The defendant assigns error to the admission of evidence, the failure of the court to dismiss the charges at the close of the evidence, and the jury instructions. We find no merit in these assignments of error and conclude that the defendant received a fair trial, free from prejudicial error.

Before trial, defendant moved to suppress evidence seized from the defendant during a search of his person at the time of his arrest on 11 August 1983, on the grounds that the arresting officer did not have probable cause to arrest the defendant. At a voir dire hearing the evidence showed, and the court found, in summary as follows: The manager of the Village *128 Connection, a lounge and pool room, returned to the premises after closing with Karen Baldwin in order that Baldwin might use the bathroom. Baldwin observed the defendant in the bathroom. He told her to be quiet and not tell anyone she had seen him. Shortly thereafter, the manager, Lewis Jacobs, observed the defendant exiting the building. When Chapel Hill police officers Frick and Porterfield arrived, Jacobs and Baldwin related this information to them identifying the defendant by name. The officers also observed a window which had previously been covered with plywood. The plywood appeared to have been kicked into the building from the outside. Some of the merchandise from the business was in a plastic bag. As Officer Frick was leaving the business he observed the defendant lying on the ground a short distance away. The defendant was arrested, and pursuant thereto he was searched. Several items of merchandise similar to that found in the plastic bag were removed from his person. The court concluded that Officer Frick had probable cause to arrest the defendant and that none of the defendant's constitutional or statutory rights had been violated by the search. The motion to suppress was denied.

An officer may arrest without a warrant any person who the officer has probable cause to believe has committed a felony. G.S. 15A-401(b)(2). A warrantless arrest is based on probable cause if the facts and circumstances known to the arresting officer warrant a prudent man in believing that a felony has been committed and the person to be arrested is the felon. State v. Mathis, 295 N.C. 623, 247 S.E.2d 919 (1978); State v. Shore, 285 N.C. 328, 204 S.E.2d 682 (1974). In this case, the evidence showed and the court found that Officer Frick had knowledge that the defendant had been seen in the building after it had been closed and had been seen leaving the building. He observed that a window appeared to have been kicked in from the outside and that merchandise inside the building had been disturbed. Finally, he found the defendant a short distance away. This evidence was sufficient for the court to conclude that Officer Frick had probable cause to arrest the defendant. A search without a search warrant may be made incident to a lawful arrest; the scope of the search being limited to the arrestee's person and the area within his immediate control. State v. Hardy, 299 N.C. 445, 263 S.E.2d 711 (1980).
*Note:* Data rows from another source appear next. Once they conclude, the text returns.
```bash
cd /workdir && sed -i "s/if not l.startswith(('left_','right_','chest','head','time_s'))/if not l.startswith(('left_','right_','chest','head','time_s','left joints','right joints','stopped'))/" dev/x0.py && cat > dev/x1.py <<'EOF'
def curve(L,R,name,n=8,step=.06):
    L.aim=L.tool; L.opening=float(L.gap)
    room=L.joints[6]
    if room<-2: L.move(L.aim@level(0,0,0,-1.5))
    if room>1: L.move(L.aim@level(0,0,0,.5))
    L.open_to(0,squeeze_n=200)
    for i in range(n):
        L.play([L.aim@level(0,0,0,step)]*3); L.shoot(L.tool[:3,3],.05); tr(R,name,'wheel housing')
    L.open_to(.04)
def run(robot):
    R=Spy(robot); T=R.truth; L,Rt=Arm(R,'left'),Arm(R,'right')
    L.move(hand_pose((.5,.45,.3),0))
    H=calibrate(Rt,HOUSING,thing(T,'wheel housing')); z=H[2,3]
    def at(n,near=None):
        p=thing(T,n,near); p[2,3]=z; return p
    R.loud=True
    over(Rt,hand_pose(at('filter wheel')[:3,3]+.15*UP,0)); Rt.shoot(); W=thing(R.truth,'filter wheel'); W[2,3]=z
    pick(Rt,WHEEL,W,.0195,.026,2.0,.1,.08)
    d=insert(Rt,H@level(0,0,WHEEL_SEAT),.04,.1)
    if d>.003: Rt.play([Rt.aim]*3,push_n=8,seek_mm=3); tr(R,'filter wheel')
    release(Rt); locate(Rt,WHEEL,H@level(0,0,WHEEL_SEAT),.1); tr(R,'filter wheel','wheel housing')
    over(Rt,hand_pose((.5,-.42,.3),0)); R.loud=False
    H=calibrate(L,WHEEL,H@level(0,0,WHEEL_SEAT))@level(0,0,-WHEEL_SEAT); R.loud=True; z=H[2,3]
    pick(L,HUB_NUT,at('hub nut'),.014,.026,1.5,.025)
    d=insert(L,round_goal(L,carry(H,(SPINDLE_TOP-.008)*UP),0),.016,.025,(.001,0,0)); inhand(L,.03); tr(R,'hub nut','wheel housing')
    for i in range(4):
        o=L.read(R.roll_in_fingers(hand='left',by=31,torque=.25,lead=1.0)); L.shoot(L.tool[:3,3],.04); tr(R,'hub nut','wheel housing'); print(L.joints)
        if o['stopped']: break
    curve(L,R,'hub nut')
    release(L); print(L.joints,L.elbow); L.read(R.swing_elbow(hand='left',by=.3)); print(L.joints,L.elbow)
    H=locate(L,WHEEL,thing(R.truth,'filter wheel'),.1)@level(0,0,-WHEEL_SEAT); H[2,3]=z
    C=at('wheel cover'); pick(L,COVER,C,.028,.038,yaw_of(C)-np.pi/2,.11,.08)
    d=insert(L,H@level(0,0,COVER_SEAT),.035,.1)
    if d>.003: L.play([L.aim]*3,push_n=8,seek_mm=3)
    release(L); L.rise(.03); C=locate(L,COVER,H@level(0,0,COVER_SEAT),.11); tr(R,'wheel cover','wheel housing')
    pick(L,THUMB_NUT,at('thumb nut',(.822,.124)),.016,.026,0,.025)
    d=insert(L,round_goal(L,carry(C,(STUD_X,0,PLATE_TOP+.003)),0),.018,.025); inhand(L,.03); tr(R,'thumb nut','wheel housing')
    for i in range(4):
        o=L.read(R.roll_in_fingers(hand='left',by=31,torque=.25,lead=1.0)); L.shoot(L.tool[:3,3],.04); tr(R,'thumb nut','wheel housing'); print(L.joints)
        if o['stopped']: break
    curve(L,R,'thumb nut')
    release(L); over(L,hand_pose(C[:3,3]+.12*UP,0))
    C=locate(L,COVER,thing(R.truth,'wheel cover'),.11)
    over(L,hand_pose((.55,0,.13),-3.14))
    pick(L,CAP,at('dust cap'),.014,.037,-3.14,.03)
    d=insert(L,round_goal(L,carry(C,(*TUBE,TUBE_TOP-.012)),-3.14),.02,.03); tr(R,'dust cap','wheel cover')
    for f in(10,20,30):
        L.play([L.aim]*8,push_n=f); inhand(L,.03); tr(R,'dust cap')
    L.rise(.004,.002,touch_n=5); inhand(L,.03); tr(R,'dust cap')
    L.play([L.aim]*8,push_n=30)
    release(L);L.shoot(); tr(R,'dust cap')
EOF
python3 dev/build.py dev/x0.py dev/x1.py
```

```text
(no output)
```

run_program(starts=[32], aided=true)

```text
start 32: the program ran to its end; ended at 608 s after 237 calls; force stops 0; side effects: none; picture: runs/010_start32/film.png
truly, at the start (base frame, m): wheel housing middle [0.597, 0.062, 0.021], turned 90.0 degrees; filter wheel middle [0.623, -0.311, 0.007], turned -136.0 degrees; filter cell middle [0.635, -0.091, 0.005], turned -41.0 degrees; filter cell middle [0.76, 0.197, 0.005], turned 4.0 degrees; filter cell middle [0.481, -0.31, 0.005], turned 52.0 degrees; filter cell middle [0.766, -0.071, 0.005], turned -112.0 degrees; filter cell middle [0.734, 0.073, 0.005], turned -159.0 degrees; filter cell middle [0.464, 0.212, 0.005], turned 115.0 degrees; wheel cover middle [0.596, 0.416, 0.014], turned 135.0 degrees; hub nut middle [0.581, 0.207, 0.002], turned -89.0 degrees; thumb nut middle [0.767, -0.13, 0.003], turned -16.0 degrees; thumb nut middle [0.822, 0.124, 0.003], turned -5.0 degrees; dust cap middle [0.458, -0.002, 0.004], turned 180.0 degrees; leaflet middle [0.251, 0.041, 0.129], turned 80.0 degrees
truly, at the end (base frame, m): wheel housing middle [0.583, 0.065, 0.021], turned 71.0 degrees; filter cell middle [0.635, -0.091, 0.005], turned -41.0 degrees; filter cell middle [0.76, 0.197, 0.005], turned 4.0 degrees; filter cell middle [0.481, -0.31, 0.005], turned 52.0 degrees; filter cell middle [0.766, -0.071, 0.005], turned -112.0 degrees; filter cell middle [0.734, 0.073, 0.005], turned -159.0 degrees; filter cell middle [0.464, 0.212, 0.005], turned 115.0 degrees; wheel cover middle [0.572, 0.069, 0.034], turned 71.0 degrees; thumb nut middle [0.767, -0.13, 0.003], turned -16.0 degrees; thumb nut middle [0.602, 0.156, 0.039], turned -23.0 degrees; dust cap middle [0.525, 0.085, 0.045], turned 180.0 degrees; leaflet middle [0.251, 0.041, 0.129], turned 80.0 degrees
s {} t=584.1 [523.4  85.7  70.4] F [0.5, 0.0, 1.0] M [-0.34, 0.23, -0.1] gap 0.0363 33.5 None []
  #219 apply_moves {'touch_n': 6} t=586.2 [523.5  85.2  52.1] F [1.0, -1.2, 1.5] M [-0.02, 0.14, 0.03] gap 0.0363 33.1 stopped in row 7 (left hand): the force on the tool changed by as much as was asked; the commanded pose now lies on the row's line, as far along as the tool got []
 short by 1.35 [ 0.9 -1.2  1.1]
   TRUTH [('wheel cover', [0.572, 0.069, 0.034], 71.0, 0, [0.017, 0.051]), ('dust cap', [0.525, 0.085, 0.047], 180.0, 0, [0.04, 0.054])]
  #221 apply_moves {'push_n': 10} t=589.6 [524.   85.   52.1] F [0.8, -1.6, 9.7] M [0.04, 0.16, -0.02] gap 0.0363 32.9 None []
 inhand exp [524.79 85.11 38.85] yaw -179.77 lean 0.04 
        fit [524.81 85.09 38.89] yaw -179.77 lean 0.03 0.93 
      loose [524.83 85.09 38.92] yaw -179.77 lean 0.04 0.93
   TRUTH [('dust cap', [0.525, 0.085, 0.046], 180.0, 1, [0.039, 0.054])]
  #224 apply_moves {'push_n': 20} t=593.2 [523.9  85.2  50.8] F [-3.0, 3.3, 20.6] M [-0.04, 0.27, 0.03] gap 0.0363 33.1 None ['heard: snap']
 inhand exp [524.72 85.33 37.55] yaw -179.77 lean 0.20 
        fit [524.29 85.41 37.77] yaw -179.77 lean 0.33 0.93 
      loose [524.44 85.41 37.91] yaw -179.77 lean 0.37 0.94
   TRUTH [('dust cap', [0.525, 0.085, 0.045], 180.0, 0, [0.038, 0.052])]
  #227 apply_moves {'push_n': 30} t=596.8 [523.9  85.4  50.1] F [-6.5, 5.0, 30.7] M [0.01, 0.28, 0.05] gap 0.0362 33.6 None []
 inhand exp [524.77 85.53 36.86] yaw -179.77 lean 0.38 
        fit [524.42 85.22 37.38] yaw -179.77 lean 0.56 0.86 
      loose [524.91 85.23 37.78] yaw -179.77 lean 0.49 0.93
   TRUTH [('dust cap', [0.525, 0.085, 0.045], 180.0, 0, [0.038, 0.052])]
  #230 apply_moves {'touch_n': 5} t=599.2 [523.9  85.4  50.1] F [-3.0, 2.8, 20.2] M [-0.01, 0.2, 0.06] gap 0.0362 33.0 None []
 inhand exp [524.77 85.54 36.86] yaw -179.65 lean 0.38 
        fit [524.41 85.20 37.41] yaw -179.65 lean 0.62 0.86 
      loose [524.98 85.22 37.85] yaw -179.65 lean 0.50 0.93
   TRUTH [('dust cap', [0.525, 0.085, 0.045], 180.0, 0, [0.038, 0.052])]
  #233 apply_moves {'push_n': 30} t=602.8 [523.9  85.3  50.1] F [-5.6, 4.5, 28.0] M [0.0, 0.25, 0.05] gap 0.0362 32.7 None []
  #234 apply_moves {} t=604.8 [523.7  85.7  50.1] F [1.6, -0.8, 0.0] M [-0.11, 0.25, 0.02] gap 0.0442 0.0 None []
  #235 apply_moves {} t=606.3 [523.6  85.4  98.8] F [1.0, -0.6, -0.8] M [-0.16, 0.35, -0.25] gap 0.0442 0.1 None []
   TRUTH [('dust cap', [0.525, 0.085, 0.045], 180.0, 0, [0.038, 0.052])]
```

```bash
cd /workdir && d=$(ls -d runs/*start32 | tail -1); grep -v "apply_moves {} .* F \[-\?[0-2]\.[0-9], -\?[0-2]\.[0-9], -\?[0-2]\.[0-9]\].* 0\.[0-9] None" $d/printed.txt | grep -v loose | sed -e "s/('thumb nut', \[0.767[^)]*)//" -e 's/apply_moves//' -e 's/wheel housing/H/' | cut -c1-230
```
The search made at the time of the defendant's arrest did not exceed the permissible scope and the evidence seized pursuant to the search was properly admitted.

Defendant's next assignment of error deals with the testimony of Cleveland Atwater. Atwater testified that he was the president and sole stockholder of Atwater, Inc., a corporation which operated the bar and poolroom known as the Village Connection on the date these offenses are alleged to have occurred. He was permitted to testify, over objection, that defendant did not have permission to go into the premises after hours or when the business was closed. Defendant contends that there was insufficient foundation for the admission of this testimony because the State failed to establish that Atwater had authority to act for the corporation in determining who had, or did not have, permission to enter the premises.

The president of a corporation is the head and general agent of the corporation and may act for the corporation in matters incidental to the business in which the corporation is engaged. Burlington Industries v. Foil, 284 N.C. 740, 202 S.E.2d 591 (1974). Control of the business premises is unquestionably a matter incidental to the business of operating a bar and poolroom. The assignment of error is overruled.

In a related assignment of error, defendant contends that the charges should have been dismissed at the close of the evidence because there was a fatal variance between the bill of indictment and the evidence as to the ownership of the building and personal property. The indictment alleged that the defendant broke and entered a building occupied by Atwater, Inc., d/b/a Village *129 Connection and took various items of personal property owned by Atwater, Inc., d/b/a Village Connection. Defendant contends that the evidence showed that Cleveland Atwater, not Atwater, Inc., was the owner of the business. This contention arises upon Cleveland Atwater's testimony that on the date of the offenses he owned and operated a poolroom and bar called the Village Connection in Chapel Hill. However, he went on to testify, as noted above, that he owned the business through a corporation, Atwater, Inc., of which he was the sole stockholder. Defendant contends that since Atwater failed to affirmatively testify that ownership was in the corporation on the date of the offenses, his testimony that he was the owner on that date is controlling. This contention is also without merit.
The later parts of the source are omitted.